Mesa de bar
é o lugar mais democrático que existe
Rafael Rocha – Recife/PE
Vamos sentar nossos corpanzis nas cadeiras. Ponham à mesa. Sentemo-nos
ao redor dela. O bar está aberto. Sejam bem-vindos! Querem beber o quê? Brahma?
Antártica? Skol? Uísque? Vodca? Cachaça? Temos de tudo! E tira-gostos os mais
variados. Podem falar alto. Podem gritar. Podem discutir sobre futebol,
política, cinema, música, literatura, mulher... Tudo ao gosto de cada cliente.
No bar quem manda é o freguês. ainda que o dono e a dona do bar tenham,
na realidade, a última palavra quando se trata de “colocar no prego” o consumo do dia... Pensem nisso! E pensem
também que é na mesa do bar que a vida entra em paroxismo. É da mesa de bar que
a morte foge como o diabo da cruz, ainda que muitos tenham entrado em contato
com ela por infelicidade ou azar. Como dizia Gonzaguinha: “Mesa de bar é lugar para tudo que é papo da vida rolar”.
Nada de medo! Bêbados são os amigos reais do mundo imaginário onde o
deus Dionísio comanda as ideias. Mas nada de falar de coisas coerentes. Mesa de
bar é lugar onde o incoerente comanda a vida e esta se envolve com todos os tipos
de fantasias e magias.
Na mesa de um bar / todo mundo é
sempre maior / todo mundo derrama as tintas da sua alegria / copos batendo na
festa da rapaziada / se bem que a gente não esquece / que a barriga anda meio
vazia.
E não custa nada lembrar agora o amigo Jota
que já tinha bebido mais de vinte garrafas de cerveja e, no auge da
bebedeira, decidiu ir para outro bar. Claro, um bom bebedor é assim, quando
decide, faz e pronto! Mas quando ele foi se levantar da cadeira caiu de cara no
chão. Tentou se levantar e caiu de novo.
Pobre Jota! A
farra tinha sido pesada! Mas ele era corajoso. Rastejou até a porta do bar que
já estava prestes a fechar. Quem sabe, pensou Jota, se tomando um ar fresco ele
conseguisse erguer o corpo e ir para o outro bar ao lado? Esperou um pouco,
tentou se levantar e caiu de novo.
A partir daí
começou a rastejar. Pelo menos isso ele conseguiu. Foi rastejando pela rua com
a cabeça cheia de ideias etílicas para falar/conversar com os amigos no outro
bar. Mas viu que isso seria impossível. Então teve uma ideia brilhante:
resolveu desistir do outro bar e ir pra casa já que não conseguia nem andar.
Depois de
rastejar dois quarteirões chegou em casa. Pensou que poderia erguer o corpo
agora. Que nada! Desabou de novo! Mas, corajosamente, rastejando, entrou em
casa e conseguiu alcançar a cama. Acordou na manhã seguinte com a sua mulher
dando uma tremenda bronca:
- Bonito,
hein?! Bebendo novamente na rua até tarde!
- Quem disse
isso? - perguntou ele, com olhar inocente.
- Ligaram do
bar – respondeu a mulher - e o dono disse que você esqueceu a cadeira de rodas
lá. Outra vez!
Histórias
iguais a essa do Jota são contadas e recontadas em toda mesa de bar. Quem
escuta termina rindo e quem conta imagina ser um grande “contador de causos”.
Pois, se
formos sinceros, a mesa do bar “é
lugar para tudo que é papo da vida rolar”.

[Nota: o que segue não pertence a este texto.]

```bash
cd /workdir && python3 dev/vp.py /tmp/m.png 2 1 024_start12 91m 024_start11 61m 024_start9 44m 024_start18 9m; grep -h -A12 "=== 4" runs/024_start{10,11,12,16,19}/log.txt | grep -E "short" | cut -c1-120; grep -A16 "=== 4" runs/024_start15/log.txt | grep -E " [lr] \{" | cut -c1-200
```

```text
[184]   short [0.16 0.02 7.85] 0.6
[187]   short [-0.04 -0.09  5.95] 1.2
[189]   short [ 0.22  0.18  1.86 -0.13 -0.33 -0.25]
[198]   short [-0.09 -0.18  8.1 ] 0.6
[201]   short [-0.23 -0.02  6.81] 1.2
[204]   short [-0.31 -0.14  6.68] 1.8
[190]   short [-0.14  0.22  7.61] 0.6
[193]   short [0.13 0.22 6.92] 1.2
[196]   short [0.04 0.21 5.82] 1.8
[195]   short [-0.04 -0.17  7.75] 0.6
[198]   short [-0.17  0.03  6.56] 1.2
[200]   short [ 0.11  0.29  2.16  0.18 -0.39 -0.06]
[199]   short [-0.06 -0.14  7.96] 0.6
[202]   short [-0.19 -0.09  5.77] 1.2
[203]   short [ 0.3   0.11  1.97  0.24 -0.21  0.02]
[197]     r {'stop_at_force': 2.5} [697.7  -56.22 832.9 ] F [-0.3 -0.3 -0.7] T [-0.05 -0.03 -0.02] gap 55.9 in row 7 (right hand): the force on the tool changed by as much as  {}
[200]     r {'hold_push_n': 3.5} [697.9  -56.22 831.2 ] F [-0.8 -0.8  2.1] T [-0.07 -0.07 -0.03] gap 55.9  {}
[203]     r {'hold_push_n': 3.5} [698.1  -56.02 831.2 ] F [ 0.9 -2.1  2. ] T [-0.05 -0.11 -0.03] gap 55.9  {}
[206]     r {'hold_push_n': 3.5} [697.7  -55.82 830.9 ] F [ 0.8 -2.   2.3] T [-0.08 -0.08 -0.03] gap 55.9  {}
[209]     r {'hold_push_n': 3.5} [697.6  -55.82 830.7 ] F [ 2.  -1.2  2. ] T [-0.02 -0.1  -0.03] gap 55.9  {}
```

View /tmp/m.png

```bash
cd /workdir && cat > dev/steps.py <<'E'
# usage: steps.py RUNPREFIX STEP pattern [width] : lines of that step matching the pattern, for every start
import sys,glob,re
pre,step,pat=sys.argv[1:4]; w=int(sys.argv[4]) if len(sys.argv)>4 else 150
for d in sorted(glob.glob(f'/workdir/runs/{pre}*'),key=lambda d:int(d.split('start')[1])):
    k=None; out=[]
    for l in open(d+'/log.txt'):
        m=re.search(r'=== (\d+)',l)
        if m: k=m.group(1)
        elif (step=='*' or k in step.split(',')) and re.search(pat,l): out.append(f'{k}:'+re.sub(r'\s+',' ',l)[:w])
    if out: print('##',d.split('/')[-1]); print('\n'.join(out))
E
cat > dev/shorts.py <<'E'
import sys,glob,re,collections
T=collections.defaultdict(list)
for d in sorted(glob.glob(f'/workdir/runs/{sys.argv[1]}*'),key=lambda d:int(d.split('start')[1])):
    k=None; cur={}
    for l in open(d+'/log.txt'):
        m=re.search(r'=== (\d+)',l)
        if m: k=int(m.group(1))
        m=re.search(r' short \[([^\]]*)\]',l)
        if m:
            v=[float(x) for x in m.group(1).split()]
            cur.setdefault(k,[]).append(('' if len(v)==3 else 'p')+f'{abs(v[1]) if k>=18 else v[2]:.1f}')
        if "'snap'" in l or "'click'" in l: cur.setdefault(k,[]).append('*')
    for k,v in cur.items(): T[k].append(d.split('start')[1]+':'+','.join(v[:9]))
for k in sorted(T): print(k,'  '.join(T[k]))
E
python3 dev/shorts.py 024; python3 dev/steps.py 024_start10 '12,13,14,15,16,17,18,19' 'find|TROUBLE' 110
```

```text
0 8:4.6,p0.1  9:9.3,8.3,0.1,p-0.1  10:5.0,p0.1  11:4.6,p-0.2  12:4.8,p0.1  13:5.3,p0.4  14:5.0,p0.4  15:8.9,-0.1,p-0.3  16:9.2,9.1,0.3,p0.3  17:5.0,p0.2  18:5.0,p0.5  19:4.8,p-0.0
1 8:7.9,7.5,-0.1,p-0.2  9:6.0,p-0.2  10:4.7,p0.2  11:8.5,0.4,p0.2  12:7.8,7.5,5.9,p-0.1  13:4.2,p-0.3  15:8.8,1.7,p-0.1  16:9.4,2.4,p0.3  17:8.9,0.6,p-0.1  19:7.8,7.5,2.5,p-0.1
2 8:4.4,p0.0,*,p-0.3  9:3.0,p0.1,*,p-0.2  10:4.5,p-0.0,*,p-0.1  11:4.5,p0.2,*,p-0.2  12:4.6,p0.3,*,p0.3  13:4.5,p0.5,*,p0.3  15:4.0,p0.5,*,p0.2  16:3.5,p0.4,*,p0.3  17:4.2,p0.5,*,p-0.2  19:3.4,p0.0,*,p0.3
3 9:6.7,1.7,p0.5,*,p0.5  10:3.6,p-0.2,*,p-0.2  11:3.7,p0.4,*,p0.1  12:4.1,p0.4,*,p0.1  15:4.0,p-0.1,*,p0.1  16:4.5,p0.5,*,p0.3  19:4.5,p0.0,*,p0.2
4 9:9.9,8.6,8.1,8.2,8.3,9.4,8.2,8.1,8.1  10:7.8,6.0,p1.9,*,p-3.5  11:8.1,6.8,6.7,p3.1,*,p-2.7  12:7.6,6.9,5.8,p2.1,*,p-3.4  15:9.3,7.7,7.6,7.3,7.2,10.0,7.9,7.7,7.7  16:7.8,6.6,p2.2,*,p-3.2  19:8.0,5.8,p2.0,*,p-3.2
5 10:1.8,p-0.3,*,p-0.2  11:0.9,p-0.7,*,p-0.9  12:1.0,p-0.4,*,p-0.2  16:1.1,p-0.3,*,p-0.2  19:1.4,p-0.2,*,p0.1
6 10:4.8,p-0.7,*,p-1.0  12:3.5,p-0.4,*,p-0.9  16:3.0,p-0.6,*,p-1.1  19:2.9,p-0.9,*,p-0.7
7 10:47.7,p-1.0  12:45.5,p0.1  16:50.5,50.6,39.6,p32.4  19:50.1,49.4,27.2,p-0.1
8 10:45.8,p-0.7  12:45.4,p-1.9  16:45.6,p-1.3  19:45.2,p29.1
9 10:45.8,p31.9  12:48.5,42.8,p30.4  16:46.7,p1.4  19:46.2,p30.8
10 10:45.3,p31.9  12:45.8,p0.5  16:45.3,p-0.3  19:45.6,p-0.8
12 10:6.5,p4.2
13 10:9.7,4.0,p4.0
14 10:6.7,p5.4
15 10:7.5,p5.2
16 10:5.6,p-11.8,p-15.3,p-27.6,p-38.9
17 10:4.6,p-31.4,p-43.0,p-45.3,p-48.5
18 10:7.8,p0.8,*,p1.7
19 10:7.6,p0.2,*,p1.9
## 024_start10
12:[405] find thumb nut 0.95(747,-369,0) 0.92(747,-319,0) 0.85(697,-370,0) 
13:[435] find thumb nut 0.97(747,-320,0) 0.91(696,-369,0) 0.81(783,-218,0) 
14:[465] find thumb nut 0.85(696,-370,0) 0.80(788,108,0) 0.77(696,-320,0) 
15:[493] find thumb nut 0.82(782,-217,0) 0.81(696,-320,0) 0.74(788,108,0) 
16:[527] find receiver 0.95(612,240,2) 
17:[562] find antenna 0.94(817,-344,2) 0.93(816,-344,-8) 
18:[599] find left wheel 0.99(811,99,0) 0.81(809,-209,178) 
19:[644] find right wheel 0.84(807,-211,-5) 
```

A mesa de bar reúne a fina flor da boêmia e
todos os que participam dela sabem tudo da vida. São filósofos inveterados. E
quando encontramos uma mesa de bar com alguns velhinhos jogando dominó aí é que
sabemos dar valor ao lugar. Se tais pessoas entre os 70 e 80 anos sentam-se a
uma mesa de bar para jogar dominó é porque o bar e essa mesa é tal qual como
disse o Gonzaguinha: “Coração fantasia e
realidade / É o ideal paraíso / onde nós fica à vontade”.
Uma mesa de bar é uma regalia, ainda que algumas
pessoas não entendam isso. Ficar cercado de garrafas de cerveja e mergulhado
junto aos comparsas nas mais variadas discussões de botequim, fofocando sobre
os outros e metendo o pau nos políticos é um luxo. Mais do que isso é um
privilégio. Uma dádiva da democracia.
Falar livremente de forma a ser ouvido em
todas as outras mesas, gesticular e filosofar sobre a vida, o futebol, as
mulheres, a música, a política é algo que apenas um sistema democrático
permite.
“Mesa de bar é onde se toma um
porre de liberdade / Companheiros em pleno exercício de democracia”.